Still, being bigger has many upsides, from making it harder to be eaten to making it easier to eat others. But the size of cells is limited by the distance oxygen and nutrients can effectively diffuse to provide the inside with enough resources. So life avoided this problem by forming multicellular structures—beings composed of many cells instead of one.

Because diffusion works better if you have many small units instead of one much bigger one, over time the cell bodies began to share work and specialize. Some cells concentrated on sensing the environment, others on digestion, and others on movement. But that still wasn't enough; the problem of diffusion, surface, and energy production remained limiting the size these first multicellular forms of life could attain.

So in order to become even bigger, life solved the diffusion problem by having holes, caves, and tunnels and by folding in on itself so diffusion could happen easily in each one of the cells. Take yourself: what you consider your outside. Your skin has a surface area of about 2 square meters, but your lungs have a surface area of about 70 square meters. They aren't like balloons; they're more like sponges, filled with many tightly packed tiny balloons surrounded by blood vessels.

When you breathe in, all these tiny balloons fill up with fresh air. Blood filled with CO2 is pumped around the balloons, and then the magic of diffusion happens. The oxygen diffuses into the blood, where it's picked up by red blood cells, and the CO2 diffuses out of the blood and into your lungs where it can be breathed out again. Your blood then carries oxygen-rich blood into the furthest corners of your body and picks up the CO2 waste.

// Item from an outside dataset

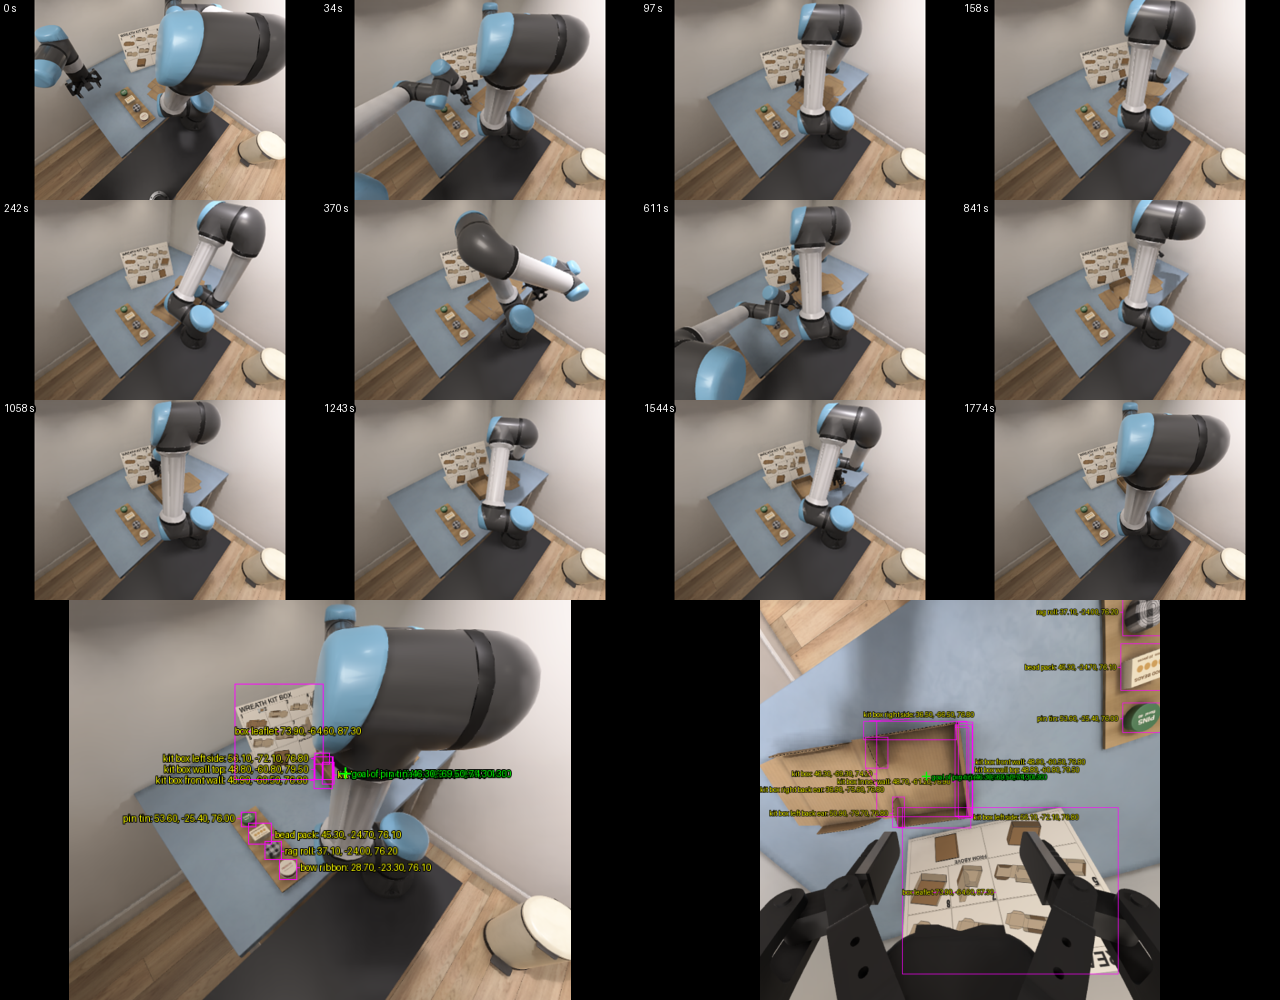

Diffusion in the body is effective at about 1 mm, so every cell in your body is at most 1 mm away from a blood vessel. So medium-sized animals like you need a lot of blood vessels to reach every cell in the body. Your body has around 100,000 km of capillaries alone, the tiniest of your blood vessels, with a surface area of around 1,000 square meters.

This is true for all parts of you that want to exchange something with the outside world. Your body needs surfaces to take in nutrients from your food, so your gut has the surface area of half a badminton court, roughly 40 square meters. The larger you are, the more hidden surfaces you need. Take a tree; its way to stay alive is to create sugar out of thin air and sunlight, so it needs as much surface area as possible.

An orange tree with 2,000 leaves has a leaf surface area of 200 square meters, but the surface inside the leaves where diffusion actually occurs is 6,000 square meters. The same with roots, where water diffuses from the soil into countless tiny hairs that maximize the surface area. The roots of 1 square meter of grass add up to around 350 square meters of surface.

If we look at the breathtaking diversity of life on this planet, it seems like everything is pretty different, and it is. But some basic principles are the same for everybody and have not changed significantly for billions of years. If we look at the very, very small or the very, very big, waste goes out and fresh fuel comes in. Big animals just need a lot of complex plumbing to make it possible.